Correo, on the pre-1937 alignment of the highway, had always been a service center. From its 1914 inception as a railroad station, it had met the needs of travelers with a general store and the needs of locals with the only post office for miles. With the realignment of Route 66 and closure of the station, this wide spot in the road quickly became a dusty, empty place.

Paraje was established by a small group of Laguna Indian farmers, but it soon became a favored stop for the new breed of adventurers who called themselves motorists. The town had a population large enough to warrant a post office from 1867 to 1910, but by 1946, Jack Rittenhouse notes that only a small trading post remained.

West of the centuries-old Laguna Pueblo is Budville Trading Company, originally a trading post and Phillips 66 station opened by N. H. “Bud” Rice in 1928.

Cubero, bypassed in 1937, is located just a few miles north of Highway 124, the replacement alignment of Route 66. Its association with Route 66 is a long one, spawning one of the old road's iconic landmarks and forever linking its story to that of the historic highway.

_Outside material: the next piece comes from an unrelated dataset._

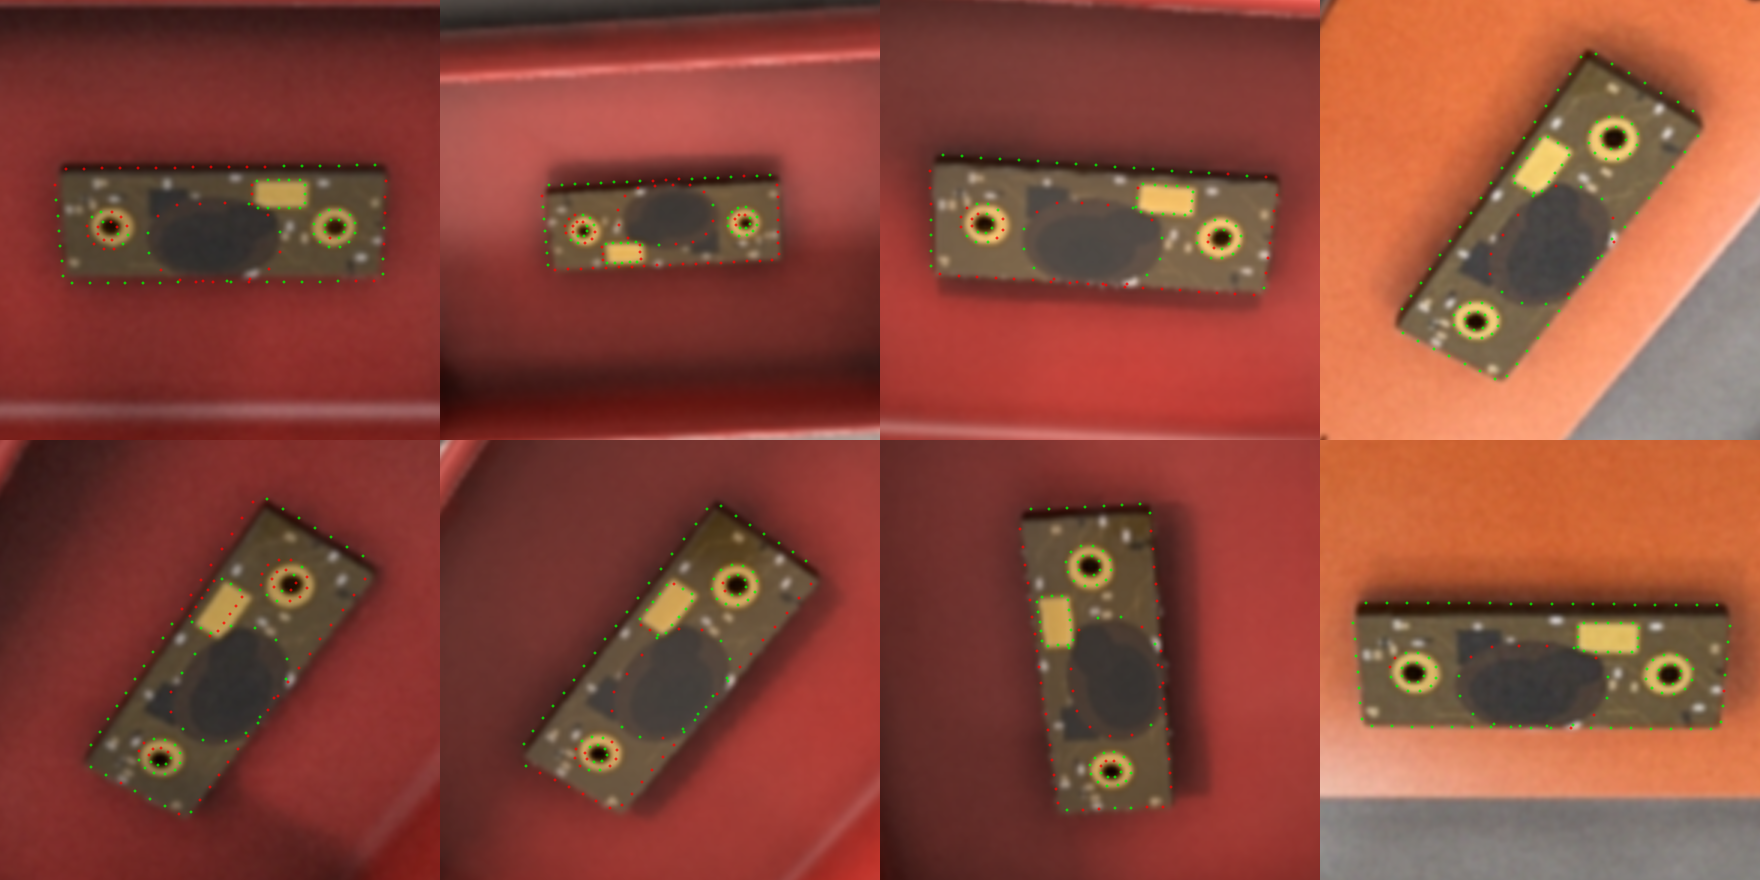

During the teens and early twenties, automobile tourists flocked to the desert southwest to take in the wondrous lands and strange cultures. Old trading posts and new ones capitalized on this new opportunity for profit.

In Cubero, Wallace and Mary Gunn operated one of these trading posts and kept up a thriving business by providing local Indians with goods like flour and coal oil in exchange for pottery, sheep, cattle, and an array of work created by Indian artisans. In turn, these goods were sold to tourists.

Shortly after the realignment of Route 66, the Gunns relocated their business to a new facility on the highway. By the summer of 1937, in partnership with Sidney Gottieb, the new trading post had morphed into Villa de Cubero Trading Post, a complex that included the trading post, a service station, and ten tourist courts.

The facility received a favorable rating by AAA and inclusion in the 1940
Directory of Motor Courts and Cottages
: “Villa de Cubero, on U.S. 66, 10 cottages with baths, $2 to $3. Public showers. Café. Trailers 50c.”

Hollywood discovered the charming village of Cubero and its trading post during this period, and soon the Villa de Cubero was a popular place for celebrities seeking a hidden hideaway or a pleasant stay while filming in the area. The surprising guest list included Gene Tierney, Bruce Cabot, the Von Trapp family, and Sylvia Sidney. Vivian Vance owned a ranch nearby, and Desi and Lucy Arnaz were regulars during the early 1950s. Another brush with fame came with Ernest Hemmingway, who resided here for two weeks, purportedly while working on
The Old Man and the Sea
.

Settlement at San Fidel nearby began with the establishment of a small farm by Baltazar Jaramillo and his family in 1868. In time, the isolated farm became a small community, and in 1919, a post office opened.

Jack Rittenhouse notes that the population in 1946 was listed as 128 and that the town consisted of a café, a garage, a couple of stores, and a curio shop. He also notes that the town had “declined somewhat.”

Today, the word
declined
is an apt descriptor for San Fidel. The village consists of a small chapel, an art gallery in an old building, a bar, and a tumbledown garage. Just west of town are the remains of a former Whiting Brothers station.